C.D.C. Introduces Updated Hospital Standards to Combat Sepsis

In 2012, Rory Staunton, a 12-year-old boy, obtained a scrape during a middle-school basketball game. His gym teacher promptly applied two Band-Aids to the cuts on his arm. However, within a day, Rory’s condition rapidly deteriorated. He experienced a high fever, vomiting, and leg pain. The emergency room staff at NYU Langone Health initially suspected dehydration and administered fluids and anti-nausea medicine. Unfortunately, by Friday, Rory was critically ill, and by Sunday, he tragically passed away due to severe septic shock.

Looking towards the present, Rory’s mother, Orlaith Staunton, is hopeful that change is on the horizon. She believes that fewer tragedies like Rory’s will occur in the future. The Centers for Disease Control and Prevention (CDC) has recently released new guidelines aimed at assisting hospitals in quickly detecting and treating cases of sepsis.

The 35-page document, referred to as a road map, outlines the “core elements” necessary for a hospital sepsis program. Its purpose is to help administrators bring together experts from various medical disciplines to ensure swift detection and treatment of sepsis. Dr. Raymund Dantes, a CDC medical adviser involved in designing the guidelines, explains that they complement clinical guidelines by providing a detailed framework for equipping healthcare workers on the front lines.

Dr. Chris DeRienzo, the chief physician at the American Hospital Association, likened the recommended interdepartmental sepsis group to a well-coordinated NASCAR pit crew. These teams should act rapidly at the first signs of sepsis and resemble other code teams within hospitals.

Sepsis, an extreme immune response to an infection, can lead to tissue damage, organ failure, and death. Alarmingly, approximately one in three individuals who die in a hospital had sepsis during their stay. In the United States, around 1.7 million adults develop sepsis annually, resulting in approximately 350,000 deaths or transfers to hospice care.

Despite its prevalence, sepsis is often misdiagnosed by hospitals due to its symptoms resembling common ailments. As Dr. Hallie Prescott, a sepsis expert at the University of Michigan, explains, symptoms such as fevers, shivering, clamminess, and shortness of breath mask the illness. Additionally, detecting and managing sepsis requires coordination across departments and disciplines, which is often lacking in many healthcare settings.

A recent survey conducted by the CDC revealed that approximately 73% of hospitals have sepsis teams, but only 55% have designated leaders to manage these programs. Moreover, only half of hospitals integrate their sepsis programs with antibiotic stewardship initiatives, despite the crucial role antibiotics play in recovery.

The CDC’s guidance delves into best practices for implementing sepsis programs in various hospital settings, including large systems and small rural facilities. It covers personnel allocation, financial resource management, process improvement for case identification, and staff training to recognize symptoms. For optimal results, the agency recommends including experts from departments such as antimicrobial stewardship, the emergency room, infectious disease, and pharmacy. It is crucial for a doctor and nurse to jointly lead these programs.

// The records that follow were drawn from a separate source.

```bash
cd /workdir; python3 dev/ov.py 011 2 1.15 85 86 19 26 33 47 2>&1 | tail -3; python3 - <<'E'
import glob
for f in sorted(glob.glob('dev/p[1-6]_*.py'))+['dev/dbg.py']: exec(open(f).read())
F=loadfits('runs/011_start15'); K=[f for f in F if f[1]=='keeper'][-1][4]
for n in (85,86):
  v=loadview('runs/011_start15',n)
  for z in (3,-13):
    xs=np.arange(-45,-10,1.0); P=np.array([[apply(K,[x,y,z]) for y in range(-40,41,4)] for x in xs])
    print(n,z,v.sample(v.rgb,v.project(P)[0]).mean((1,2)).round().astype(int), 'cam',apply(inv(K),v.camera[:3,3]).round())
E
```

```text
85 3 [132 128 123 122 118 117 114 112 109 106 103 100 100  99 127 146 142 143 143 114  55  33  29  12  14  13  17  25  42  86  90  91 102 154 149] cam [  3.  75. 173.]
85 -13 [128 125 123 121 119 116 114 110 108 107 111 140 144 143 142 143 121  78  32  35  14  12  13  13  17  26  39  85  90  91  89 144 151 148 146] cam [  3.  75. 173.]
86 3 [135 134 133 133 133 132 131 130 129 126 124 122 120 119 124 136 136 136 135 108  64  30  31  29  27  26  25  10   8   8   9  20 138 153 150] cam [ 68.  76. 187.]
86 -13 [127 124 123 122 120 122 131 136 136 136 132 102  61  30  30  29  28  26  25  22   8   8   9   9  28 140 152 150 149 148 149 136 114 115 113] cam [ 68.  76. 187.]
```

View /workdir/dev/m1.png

Every hospital should establish a well-rehearsed “code sepsis” protocol and employ a live dashboard to track metrics related to case management and outcomes. Dr. DeRienzo advises hospital administrators to view the CDC’s road map as scaffolding upon which to build a tailored program that suits their local context.

To aid implementation, the CDC offers a detailed assessment tool that can be applied to specific settings. Additionally, the agency provides a list of initial steps for the 1,400 hospitals in the United States that need to develop sepsis programs from scratch.

While Rory’s mother acknowledges that the federal guidance falls short of the state regulations they championed after Rory’s death, she remains hopeful. In 2013, New York became the first state to require all hospitals to adopt sepsis protocols, known as “Rory’s regulations.” She believes that the new CDC guidelines, for which she advocated for years, won’t be overlooked by hospital administrators.

Ms. Staunton reflects, “It’s too late for Rory,” but emphasizes that there is hope for the millions of individuals predicted to die of sepsis in the next decade. She mourns the experiences her son never had, such as graduating high school, attending college, or having a girlfriend. If the CDC guidelines had been in place eleven years ago when Rory was in a major New York City hospital, perhaps his fate would have been different.